Formalities aside, there's the commonsense aspect, though of course it is POV and OR. How much does this feature rise over the nearby terrain? 100 metres? Even 50? To anyone who deals with real mountains, I'm sure calling this a mountain would be regarded as gross exaggeration. Hertz1888 (talk) 03:06, 9 October 2016 (UTC)

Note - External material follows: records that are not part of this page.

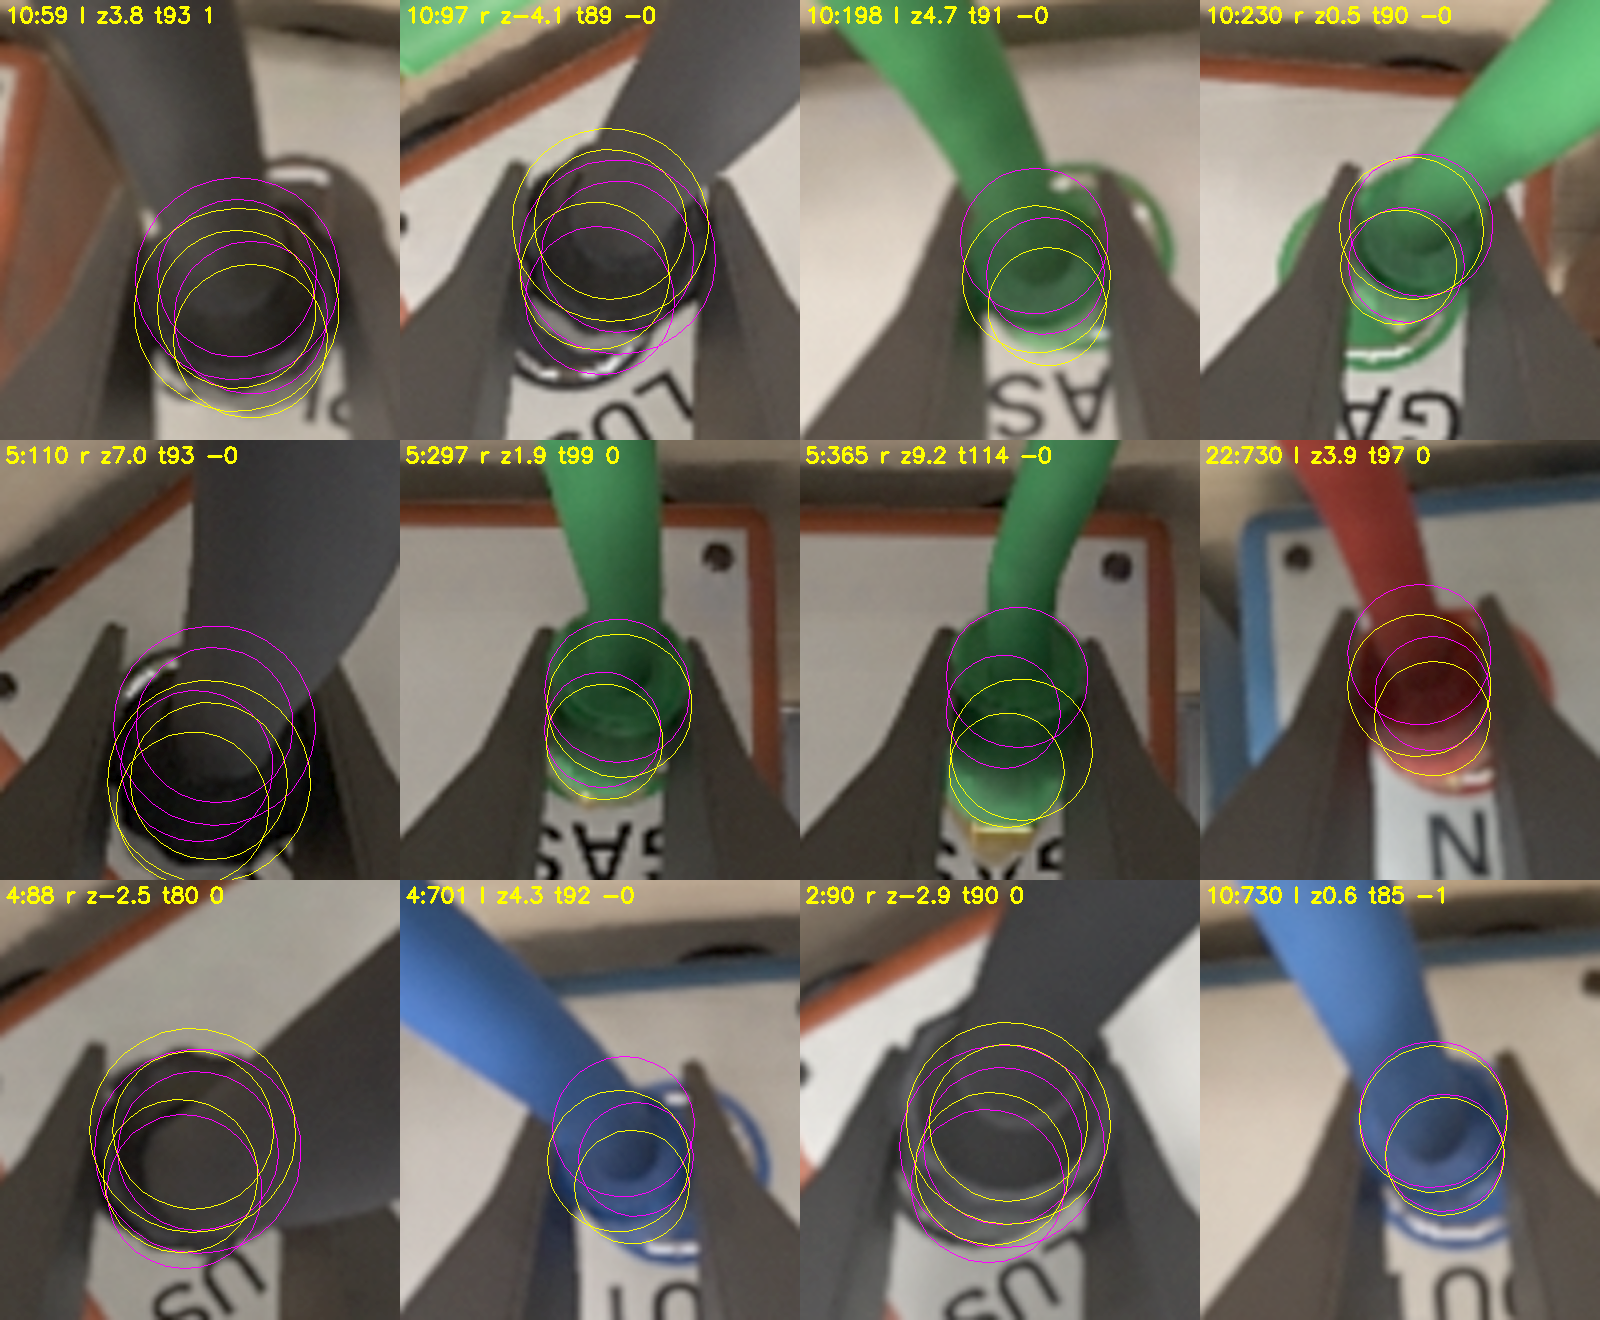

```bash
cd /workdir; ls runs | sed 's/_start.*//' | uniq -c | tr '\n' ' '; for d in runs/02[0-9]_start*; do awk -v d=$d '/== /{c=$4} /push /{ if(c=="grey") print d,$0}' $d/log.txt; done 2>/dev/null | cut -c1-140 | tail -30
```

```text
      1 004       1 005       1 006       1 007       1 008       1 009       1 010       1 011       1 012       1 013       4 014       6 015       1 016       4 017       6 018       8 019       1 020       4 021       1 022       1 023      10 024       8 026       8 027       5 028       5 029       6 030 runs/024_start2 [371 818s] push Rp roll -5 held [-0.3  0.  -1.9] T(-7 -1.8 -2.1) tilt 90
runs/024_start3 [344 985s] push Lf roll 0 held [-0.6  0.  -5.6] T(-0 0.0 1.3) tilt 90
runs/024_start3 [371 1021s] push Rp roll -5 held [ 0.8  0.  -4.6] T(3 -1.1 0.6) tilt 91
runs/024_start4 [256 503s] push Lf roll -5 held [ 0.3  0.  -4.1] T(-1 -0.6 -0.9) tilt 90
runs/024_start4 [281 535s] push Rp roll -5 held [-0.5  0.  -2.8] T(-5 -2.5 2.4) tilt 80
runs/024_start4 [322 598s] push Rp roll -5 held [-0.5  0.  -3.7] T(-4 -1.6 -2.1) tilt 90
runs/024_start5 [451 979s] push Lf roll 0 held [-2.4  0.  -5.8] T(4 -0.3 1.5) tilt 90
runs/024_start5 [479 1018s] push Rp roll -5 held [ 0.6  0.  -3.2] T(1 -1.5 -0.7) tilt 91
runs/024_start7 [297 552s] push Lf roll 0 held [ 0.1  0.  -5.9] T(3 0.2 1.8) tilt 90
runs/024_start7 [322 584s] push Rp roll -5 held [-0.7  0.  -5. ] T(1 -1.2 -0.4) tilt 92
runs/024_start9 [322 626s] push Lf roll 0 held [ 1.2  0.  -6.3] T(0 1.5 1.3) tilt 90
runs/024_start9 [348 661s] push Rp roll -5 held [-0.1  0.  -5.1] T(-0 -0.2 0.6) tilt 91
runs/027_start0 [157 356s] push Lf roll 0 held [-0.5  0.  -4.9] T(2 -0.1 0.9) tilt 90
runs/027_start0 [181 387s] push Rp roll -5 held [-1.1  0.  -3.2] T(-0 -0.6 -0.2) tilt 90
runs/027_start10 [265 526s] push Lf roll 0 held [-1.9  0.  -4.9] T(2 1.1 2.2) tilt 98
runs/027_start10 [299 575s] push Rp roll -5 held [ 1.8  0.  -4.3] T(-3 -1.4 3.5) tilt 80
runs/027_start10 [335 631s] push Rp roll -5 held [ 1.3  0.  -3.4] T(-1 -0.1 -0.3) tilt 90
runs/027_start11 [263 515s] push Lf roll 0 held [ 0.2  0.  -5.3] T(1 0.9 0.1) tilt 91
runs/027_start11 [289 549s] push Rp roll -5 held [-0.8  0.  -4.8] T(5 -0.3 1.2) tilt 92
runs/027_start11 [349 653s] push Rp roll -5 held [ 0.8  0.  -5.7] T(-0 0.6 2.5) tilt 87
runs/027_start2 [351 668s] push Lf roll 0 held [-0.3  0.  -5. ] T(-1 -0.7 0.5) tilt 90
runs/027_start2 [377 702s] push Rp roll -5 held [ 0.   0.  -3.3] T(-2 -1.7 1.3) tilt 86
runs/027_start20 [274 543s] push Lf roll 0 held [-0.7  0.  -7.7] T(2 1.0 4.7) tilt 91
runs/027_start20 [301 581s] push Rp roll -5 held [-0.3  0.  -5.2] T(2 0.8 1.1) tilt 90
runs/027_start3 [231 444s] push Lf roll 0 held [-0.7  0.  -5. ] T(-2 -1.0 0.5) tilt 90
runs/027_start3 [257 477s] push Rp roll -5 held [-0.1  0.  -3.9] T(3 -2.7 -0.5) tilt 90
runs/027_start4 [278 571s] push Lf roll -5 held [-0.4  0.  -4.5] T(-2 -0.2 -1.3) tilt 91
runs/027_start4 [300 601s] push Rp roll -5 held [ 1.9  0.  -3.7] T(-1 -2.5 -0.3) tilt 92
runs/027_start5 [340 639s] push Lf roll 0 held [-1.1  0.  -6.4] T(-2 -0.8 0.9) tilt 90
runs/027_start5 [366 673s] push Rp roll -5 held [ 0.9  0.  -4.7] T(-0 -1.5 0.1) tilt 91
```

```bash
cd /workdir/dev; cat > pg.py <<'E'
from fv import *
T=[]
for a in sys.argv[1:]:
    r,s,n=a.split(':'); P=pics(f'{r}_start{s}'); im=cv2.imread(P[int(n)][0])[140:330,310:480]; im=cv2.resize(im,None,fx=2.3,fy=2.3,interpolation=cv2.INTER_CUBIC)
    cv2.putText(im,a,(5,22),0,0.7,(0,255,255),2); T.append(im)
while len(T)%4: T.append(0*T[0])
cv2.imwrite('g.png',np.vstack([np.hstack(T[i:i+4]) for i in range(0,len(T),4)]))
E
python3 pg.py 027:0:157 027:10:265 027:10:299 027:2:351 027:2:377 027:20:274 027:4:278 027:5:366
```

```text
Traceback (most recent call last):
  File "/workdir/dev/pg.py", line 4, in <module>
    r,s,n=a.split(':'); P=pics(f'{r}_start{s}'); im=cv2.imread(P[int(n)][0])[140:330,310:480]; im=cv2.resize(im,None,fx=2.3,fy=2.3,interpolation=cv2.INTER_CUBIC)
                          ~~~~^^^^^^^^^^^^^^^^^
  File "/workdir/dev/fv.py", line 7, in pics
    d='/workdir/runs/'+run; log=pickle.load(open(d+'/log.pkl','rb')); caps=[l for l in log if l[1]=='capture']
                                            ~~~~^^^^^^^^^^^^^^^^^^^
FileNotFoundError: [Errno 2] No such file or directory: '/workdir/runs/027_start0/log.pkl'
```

Actually, if not for the TaNaKh sources there would be no article and therefore no academic papers on it. There would be no Mount Zion. So CULTURAL CONTEXT is critical to the article's existence. Moreover, you seem to be unaware, as were previsou editors, that construction of the Temple on the HIGHEST point of terrain is mandated by Torah law (halakha), and this perhaps explains why contemporaries consistently in all 11 references use 'mountain' and not 'hill'. So, in fact using 'hill' as a descriptive is WP:OR. And, of course the issue is not COMPARATIVE MOUNTENEERING in this article, but cultural context and significance of THIS mountain. If the ancient Israelites regarded it as a mountain for over 1,000 years, it is good enough to me.— Preceding unsigned comment added by Crock81 (talkcontribs)
Regarding "official definitions", here is one from the US NRCS that defines hill and mountain according to local topography without regard to sea level. By this definition Mount Zion is definitely a hill. But I don't think we should be applying the definitions from foreign countries at all. We should be following reliable sources that are about Mount Zion. Zerotalk 04:49, 9 October 2016 (UTC)
Thank you for that, because it rather supports what I was saying, context is everything. Consider the "hill – A generic term for an elevated area of the land surface, rising at least 30 m (100 ft.) to as much as 300 meters (approx. 1000 ft.) above surrounding lowlands", on the assumption the hill is located in the lowlands as a topographic elevation. Mount Zion is the top of a mountain ridge, itself overlooking the Judean foothills! Its a long walk to lowlands from Jerusalem Crock81 (talk) 06:16, 9 October 2016 (UTC)

I note that there are cities that are situated on hills Seven hills of Istanbul & Seven hills of RomeCrock81 (talk) 06:24, 9 October 2016 (UTC)

No, you are misreading it. "Lowlands" just means "a generic, imprecise term for a landscape of low, comparatively level ground of a region or local area, in contrast with the adjacent higher country". Zerotalk 06:31, 9 October 2016 (UTC)
Well, that is precisie enough for me. If this 'authority' isn't precise enough, its not my problem. Crock81 (talk) 10:48, 9 October 2016 (UTC)
There are also the 7 hills of Jerusalem, [1], ...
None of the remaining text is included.